Spending for Speed

By Christine Frietchen | Oct. 06, 2017, 1:04 p.m. (ET)

bike

This article originally appeared in USA Triathlon Magazine.

Between training and races, not to mention juggling family and work, it seems that every waking moment of a triathlete’s day is stretched to the limit. And midway through the season, our wallets are also feeling squeezed after paying for race entries, travel and gear.

But what could happen if you found yourself with an extra 10 minutes in your day? How about an extra hour or even a whole day? And if you unearth some extra cash in your budget, how could you spend it to gain a little extra speed, better efficiency or a mental edge? Seasoned triathlon coaches tell us how to make the most of these extras.

10 MINUTES: Work on a Weak Spot

Six hundred seconds doesn’t sound like a lot of time, but you can accomplish more than you think. USA Triathlon Certified Coach and four-time IRONMAN World Championship finisher Joanne Dondero recommends using that time to work on your weakest discipline. For many of us, that’s the swim. Try using 10 minutes to practice run-in swim starts in open water with high knees and a dolphin kick.

No access to water? Spend 10 minutes at home practicing your T1 routine. You’ll shave seconds off your transition time and ease anxiety going into the bike leg.

Even if you’re stuck in a car or train, Brooklyn-based coach John Stewart suggests visualizing challenges: “Do you break down halfway through threshold workouts? Visualize yourself maintaining cadence and steady breathing, knees tracking smoothly, feeling strong to the end.”

1 HOUR: Up the Intensity

An extra hour feels like a luxury, so make the most of it. Too many of us are happy doing hours of easy miles without varying our effort, Dondero says. After a 15-minute warm-up, do power intervals up a hill, starting with 5 seconds hard with 10 seconds recovery, then 15 seconds hard with 30 seconds recovery, then 30 seconds/60 seconds, 60 seconds/2 minutes, on up to 3 minutes with a 6-minute recovery. Repeat a second time and finish with a cooldown.

Do you have to spend that free hour training? Think long term. Stewart suggests using that time to sort out another part of your life that you’ve been avoiding. Shaking that monkey off your back will free up more time and headspace for focused training tomorrow.

1 DAY: Train Like a VIP

A whole extra day really lets you hone in on weak spots, Dondero says. She suggests a short, intense morning workout for your weakest discipline, followed by 30 minutes of your easiest discipline. Then in the afternoon, do a longer aerobic workout.

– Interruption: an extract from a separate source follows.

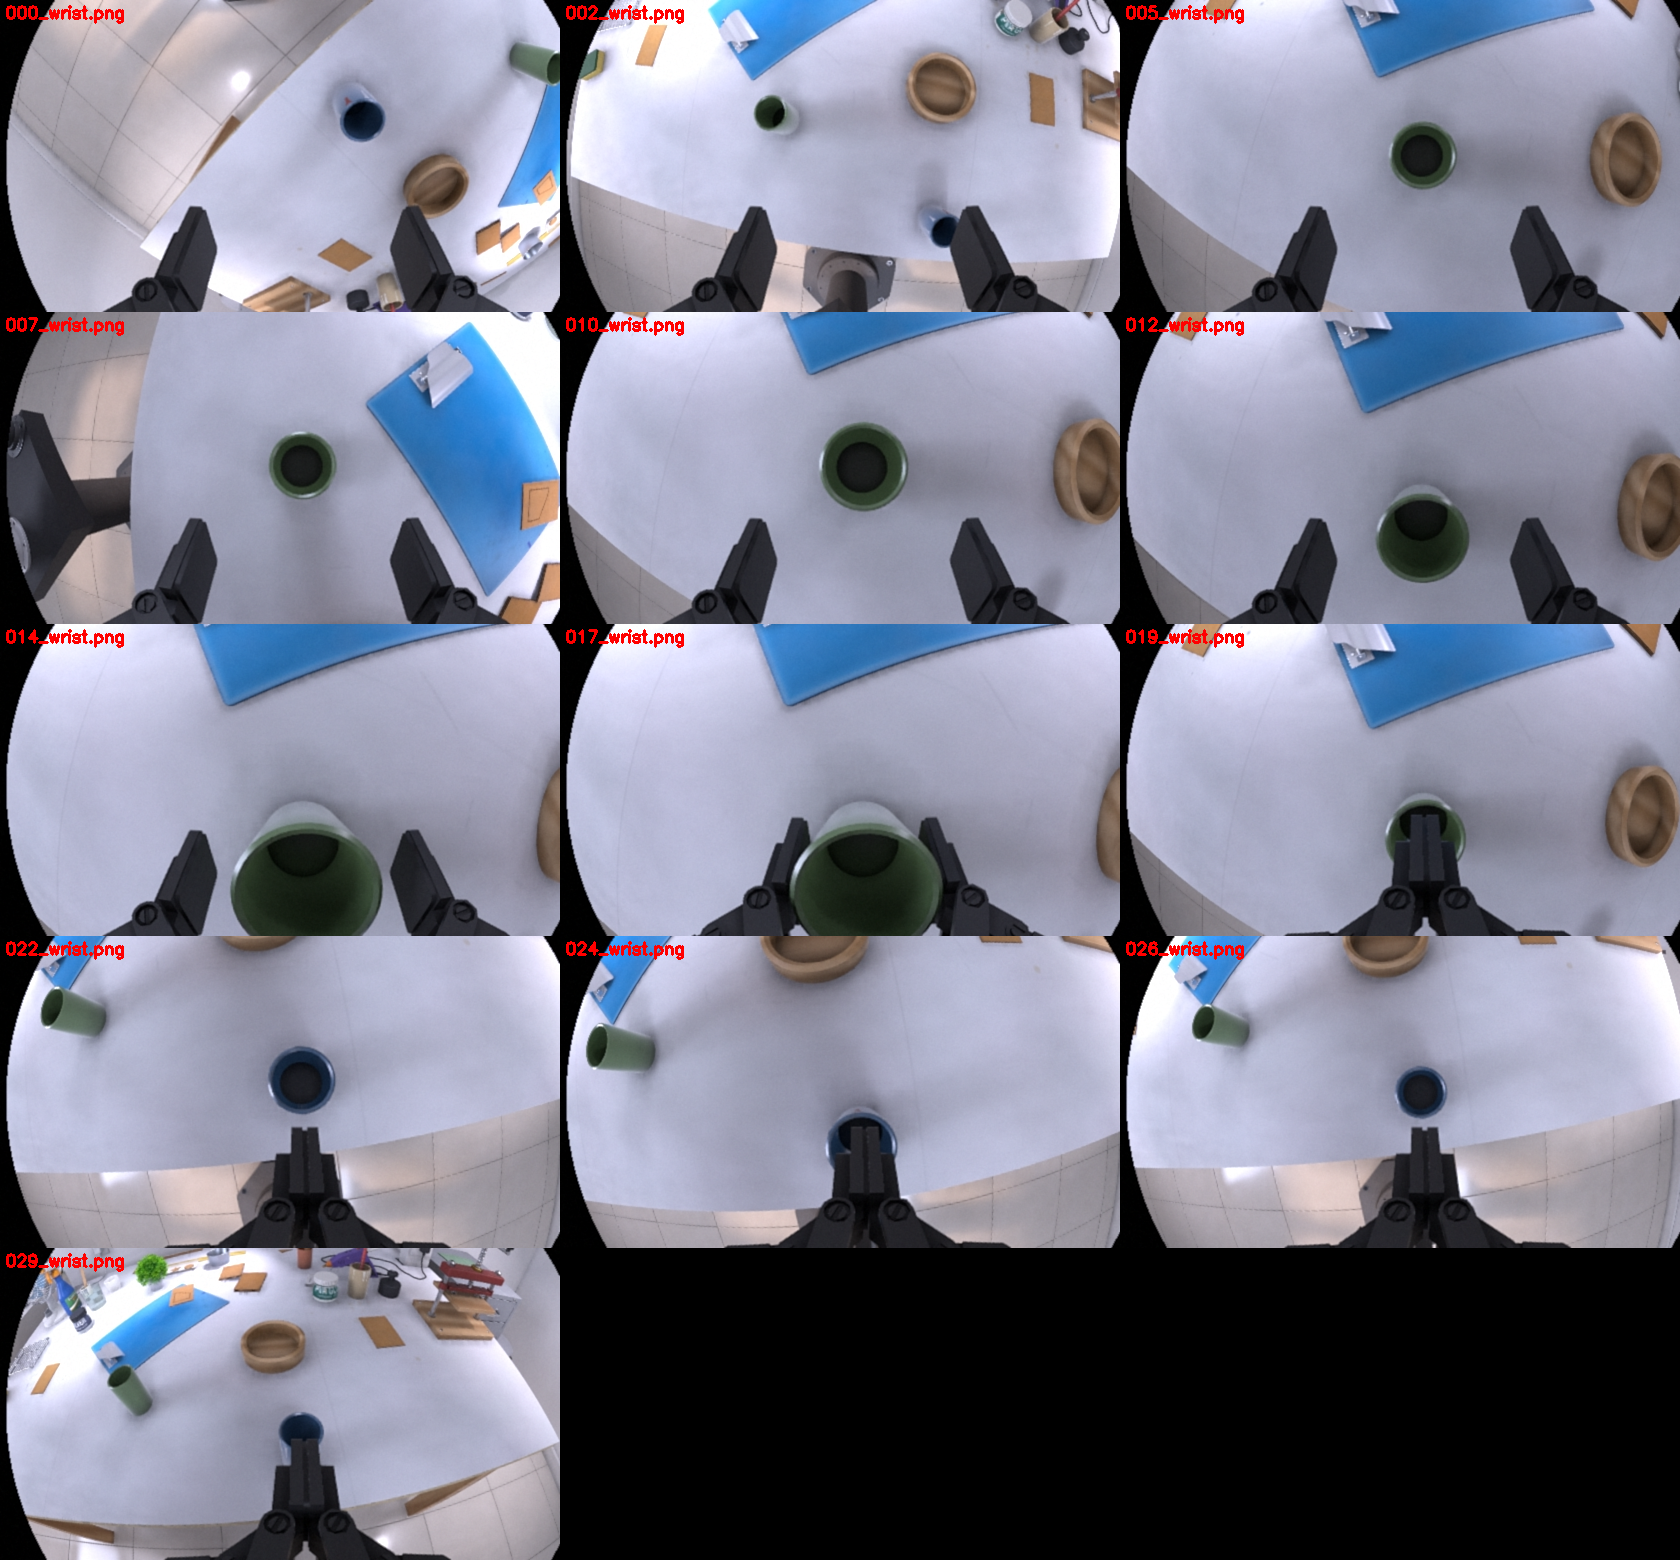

Stewart agrees. “A free day is a chance to treat yourself like a pro. Mentally focus yourself for the day. Do a swim, bike and run, then get a nap and a monster stretch session, and eat super-healthy food. How fun would that be?”

$10: Small Tools, Big Benefits

For $10, get some chamois cream, says coach Greg Close. “There’s the obvious use to prevent saddle sores, but there are some not-so-obvious applications as well. Apply a bit to your ankles and wrists to make getting a wetsuit on and off easier, and even try a bit on your biceps to make a sleeved trisuit fit a bit more comfortably,” Close says.

Coach and 14-time IRONMAN finisher Cheryl Miller advises picking up some stretch bands, an “inexpensive way to make sure you get in some stretching and strength work in a limited amount of time.”

$100: Get a Tuneup

According to USA Triathlon Certified Coach and personal trainer Kristen Hislop, “it’s the engine that counts,” so put your cash into quality coaching. For $100, a gait analysis or swim analysis will help you identify weak spots and give your workouts a new focus.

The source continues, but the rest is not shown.